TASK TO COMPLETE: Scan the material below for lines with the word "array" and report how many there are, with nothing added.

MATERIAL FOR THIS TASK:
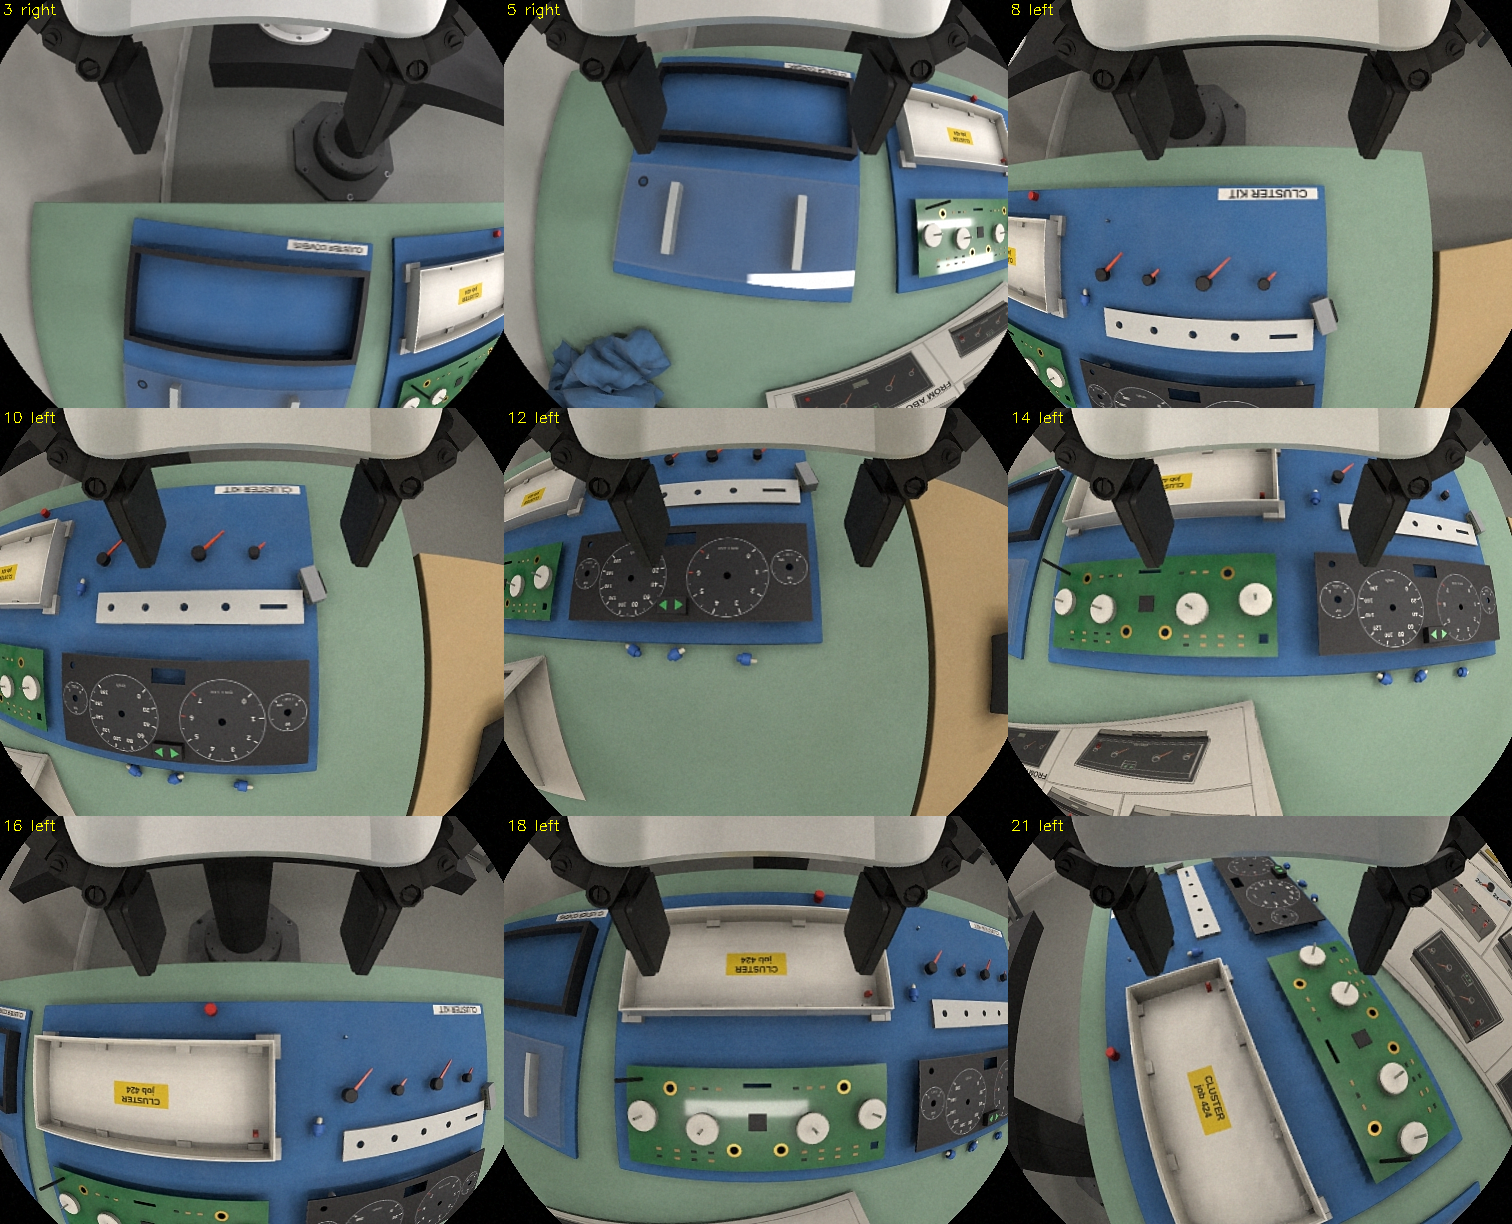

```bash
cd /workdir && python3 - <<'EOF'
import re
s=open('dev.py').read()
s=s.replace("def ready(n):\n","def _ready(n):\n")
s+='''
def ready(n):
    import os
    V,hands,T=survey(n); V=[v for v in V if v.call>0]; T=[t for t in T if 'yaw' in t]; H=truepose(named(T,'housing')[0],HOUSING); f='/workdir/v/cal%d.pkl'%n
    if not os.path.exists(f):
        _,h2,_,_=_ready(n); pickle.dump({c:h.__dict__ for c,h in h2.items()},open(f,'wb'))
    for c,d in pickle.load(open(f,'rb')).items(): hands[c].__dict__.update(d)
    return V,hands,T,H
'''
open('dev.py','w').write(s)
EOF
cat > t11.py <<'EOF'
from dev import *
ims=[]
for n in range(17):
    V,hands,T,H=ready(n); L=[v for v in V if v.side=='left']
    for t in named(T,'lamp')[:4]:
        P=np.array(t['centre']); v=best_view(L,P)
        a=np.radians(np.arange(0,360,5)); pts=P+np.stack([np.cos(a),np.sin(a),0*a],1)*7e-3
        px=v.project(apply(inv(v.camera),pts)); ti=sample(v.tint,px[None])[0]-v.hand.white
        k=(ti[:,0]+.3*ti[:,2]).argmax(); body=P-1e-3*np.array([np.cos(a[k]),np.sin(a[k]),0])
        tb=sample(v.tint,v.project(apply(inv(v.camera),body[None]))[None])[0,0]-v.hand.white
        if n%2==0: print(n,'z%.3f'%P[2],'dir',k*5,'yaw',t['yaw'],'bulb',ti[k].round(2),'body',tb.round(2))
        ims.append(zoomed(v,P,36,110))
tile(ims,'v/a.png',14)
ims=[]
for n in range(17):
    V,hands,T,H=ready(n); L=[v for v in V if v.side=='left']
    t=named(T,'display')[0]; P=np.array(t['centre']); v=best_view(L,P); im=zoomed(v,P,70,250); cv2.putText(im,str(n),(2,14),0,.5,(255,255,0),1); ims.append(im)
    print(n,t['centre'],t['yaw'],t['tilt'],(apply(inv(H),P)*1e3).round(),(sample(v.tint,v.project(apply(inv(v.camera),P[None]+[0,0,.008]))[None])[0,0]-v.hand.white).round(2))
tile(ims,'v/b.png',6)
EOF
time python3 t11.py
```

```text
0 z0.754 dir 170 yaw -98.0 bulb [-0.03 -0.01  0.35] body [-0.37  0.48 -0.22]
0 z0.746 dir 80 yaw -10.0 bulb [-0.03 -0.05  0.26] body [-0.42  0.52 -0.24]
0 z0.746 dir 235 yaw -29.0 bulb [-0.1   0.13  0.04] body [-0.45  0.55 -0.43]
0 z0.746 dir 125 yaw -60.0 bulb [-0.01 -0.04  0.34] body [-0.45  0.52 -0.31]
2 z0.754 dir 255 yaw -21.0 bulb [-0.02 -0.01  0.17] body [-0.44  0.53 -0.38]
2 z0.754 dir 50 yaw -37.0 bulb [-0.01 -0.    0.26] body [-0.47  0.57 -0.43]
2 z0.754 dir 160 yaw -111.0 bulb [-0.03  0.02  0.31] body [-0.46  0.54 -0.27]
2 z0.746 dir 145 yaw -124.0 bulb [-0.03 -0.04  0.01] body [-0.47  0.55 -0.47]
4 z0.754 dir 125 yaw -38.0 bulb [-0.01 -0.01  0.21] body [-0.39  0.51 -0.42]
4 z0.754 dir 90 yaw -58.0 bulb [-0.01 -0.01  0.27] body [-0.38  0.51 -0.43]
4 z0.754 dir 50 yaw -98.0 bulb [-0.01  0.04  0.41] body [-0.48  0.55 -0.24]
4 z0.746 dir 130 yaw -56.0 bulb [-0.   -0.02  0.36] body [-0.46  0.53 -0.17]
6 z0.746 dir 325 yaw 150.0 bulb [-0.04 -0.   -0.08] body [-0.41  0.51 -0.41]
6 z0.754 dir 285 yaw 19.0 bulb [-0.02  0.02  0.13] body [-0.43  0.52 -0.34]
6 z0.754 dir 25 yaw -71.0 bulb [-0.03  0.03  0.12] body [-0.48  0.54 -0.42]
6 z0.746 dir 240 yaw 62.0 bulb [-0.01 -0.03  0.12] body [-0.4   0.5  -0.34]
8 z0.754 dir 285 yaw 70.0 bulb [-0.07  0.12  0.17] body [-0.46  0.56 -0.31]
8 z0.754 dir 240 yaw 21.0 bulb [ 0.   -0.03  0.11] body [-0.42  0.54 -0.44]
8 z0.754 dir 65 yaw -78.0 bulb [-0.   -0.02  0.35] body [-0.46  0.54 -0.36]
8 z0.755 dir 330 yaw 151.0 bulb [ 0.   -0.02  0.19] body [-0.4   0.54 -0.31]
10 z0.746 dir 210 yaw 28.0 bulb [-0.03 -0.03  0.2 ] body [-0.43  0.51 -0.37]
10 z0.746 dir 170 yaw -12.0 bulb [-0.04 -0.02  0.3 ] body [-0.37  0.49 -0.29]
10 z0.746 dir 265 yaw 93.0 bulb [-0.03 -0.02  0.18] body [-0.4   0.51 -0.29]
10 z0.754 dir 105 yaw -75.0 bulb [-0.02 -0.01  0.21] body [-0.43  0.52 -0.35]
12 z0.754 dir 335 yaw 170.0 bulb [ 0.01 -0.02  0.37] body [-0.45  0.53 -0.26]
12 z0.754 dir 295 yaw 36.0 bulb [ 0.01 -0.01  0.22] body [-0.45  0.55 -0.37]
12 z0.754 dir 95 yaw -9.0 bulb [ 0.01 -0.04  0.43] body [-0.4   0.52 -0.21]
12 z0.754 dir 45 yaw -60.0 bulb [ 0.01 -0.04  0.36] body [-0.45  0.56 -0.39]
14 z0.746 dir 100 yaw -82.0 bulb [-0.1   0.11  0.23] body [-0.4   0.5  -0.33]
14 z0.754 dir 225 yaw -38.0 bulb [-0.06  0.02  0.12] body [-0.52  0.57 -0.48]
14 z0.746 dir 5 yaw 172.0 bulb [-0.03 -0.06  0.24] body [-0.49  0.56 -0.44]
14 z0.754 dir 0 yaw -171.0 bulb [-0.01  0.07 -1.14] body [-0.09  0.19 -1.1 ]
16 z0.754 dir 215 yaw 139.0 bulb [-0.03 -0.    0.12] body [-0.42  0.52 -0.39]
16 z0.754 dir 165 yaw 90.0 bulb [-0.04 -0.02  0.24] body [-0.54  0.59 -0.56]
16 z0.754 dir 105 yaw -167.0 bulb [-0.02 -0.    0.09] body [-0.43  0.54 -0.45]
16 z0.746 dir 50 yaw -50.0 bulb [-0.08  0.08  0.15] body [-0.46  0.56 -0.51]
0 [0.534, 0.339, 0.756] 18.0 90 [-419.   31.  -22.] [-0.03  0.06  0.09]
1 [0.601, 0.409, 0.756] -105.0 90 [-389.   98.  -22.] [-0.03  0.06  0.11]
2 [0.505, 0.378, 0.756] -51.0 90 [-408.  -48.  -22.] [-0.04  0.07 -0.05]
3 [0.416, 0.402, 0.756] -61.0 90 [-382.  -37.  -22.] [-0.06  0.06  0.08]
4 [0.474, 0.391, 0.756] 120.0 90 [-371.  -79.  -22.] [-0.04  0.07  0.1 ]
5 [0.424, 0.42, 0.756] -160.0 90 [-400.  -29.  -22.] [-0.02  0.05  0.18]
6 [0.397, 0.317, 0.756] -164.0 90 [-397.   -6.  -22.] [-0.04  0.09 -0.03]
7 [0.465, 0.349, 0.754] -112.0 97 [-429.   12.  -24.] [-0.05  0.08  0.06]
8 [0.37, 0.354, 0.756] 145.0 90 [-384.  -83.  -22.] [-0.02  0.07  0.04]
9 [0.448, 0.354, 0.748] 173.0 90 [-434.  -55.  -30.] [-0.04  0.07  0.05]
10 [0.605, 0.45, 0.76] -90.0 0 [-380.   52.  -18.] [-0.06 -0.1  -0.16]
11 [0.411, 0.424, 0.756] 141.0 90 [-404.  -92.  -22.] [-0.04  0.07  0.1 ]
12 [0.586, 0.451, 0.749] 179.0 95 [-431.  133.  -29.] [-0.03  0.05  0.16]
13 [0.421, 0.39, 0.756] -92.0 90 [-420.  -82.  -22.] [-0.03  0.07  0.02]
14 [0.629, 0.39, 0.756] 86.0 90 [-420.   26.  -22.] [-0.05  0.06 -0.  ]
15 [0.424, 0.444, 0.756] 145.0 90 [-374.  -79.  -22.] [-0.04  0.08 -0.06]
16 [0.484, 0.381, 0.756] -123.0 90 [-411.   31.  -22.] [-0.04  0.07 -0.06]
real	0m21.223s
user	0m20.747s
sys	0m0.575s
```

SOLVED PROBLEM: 3